Are we not all historians?

William Pooley in his blog joins in on an interesting debate; when it comes to history are we Asking the Wrong Questions? Asking a Western audience to name their top ten (or three or five) historic figures often results in a list of white men, with a couple of infamous women thrown in. When @HistoryExtra asked this question the results included those traditionally (in elitist terms) perceived as the “good and the great (or infamous)”:

  • Queen Victoria
  • Alfred the Great
  • Richard III
  • Adolf Hitler

Of course these people made a huge impact on the world: if we are to believe the historians who tell their stories. But, we make an impact too: you and me. Ever made a sacrifice for someone else? Ever asked for a favour? Ever helped somebody for no other reason than you could? Did you not impact on that person’s life?
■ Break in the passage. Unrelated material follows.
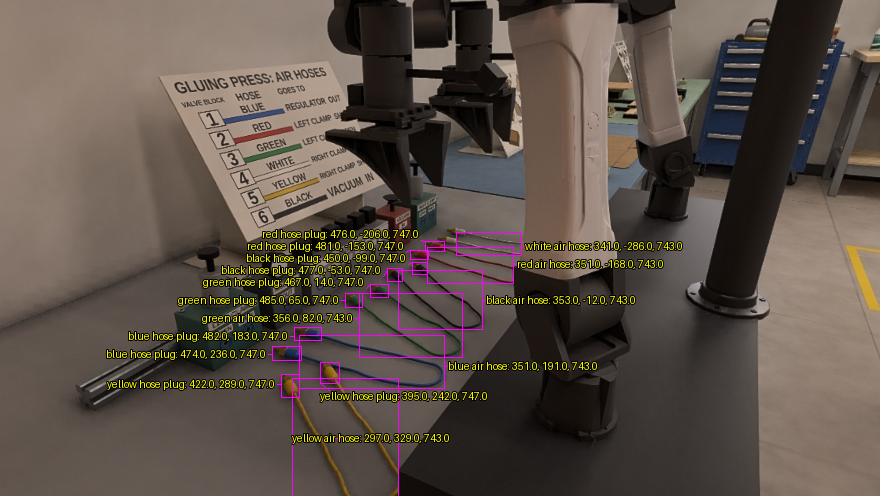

Did they not impact on yours?

Back in June Rebecca Rideal pulled out of the Chalke Valley History Festival. She was protesting that out of 148 speakers only 32 were women and only one a person of colour. If you do the maths that means that of 148 speakers 116 were white men. 116?

I’m a historian, but neither an academic, nor a published biographer (yet), rather I’m a person who lives and interprets history. An archivist by trade I have met people who thought they were “too stupid” to attend a history talk, that they would feel out of place and could never “research” anything for themselves. I have also met people self-publishing histories of their family, their house, or their village. Their stories are full of passion for the subject, the place and the people, because the people are their ancestors, the place is where they live, and the subject is close to their hearts. Understanding history helps humans to understand themselves and each other.

So, when you’re watching that famous historian’s TV show or podcast, or reading their books, remember that you are a historian too. You own interpretation is as valid as anyone else’s. Talk to your friends and relatives, and people who are neither, get to know your community’s heritage, maybe even pop into your local archive. Did you know that every county has at least one archive which is full of stories? Nottinghamshire’s has over four million documents covering 800+ years. And it will not cost you a penny to look at them.

History should be, to borrow from Lincoln’s famous Gettysburg Address, by the people and for the people. Are we not all people? Are we not all historians?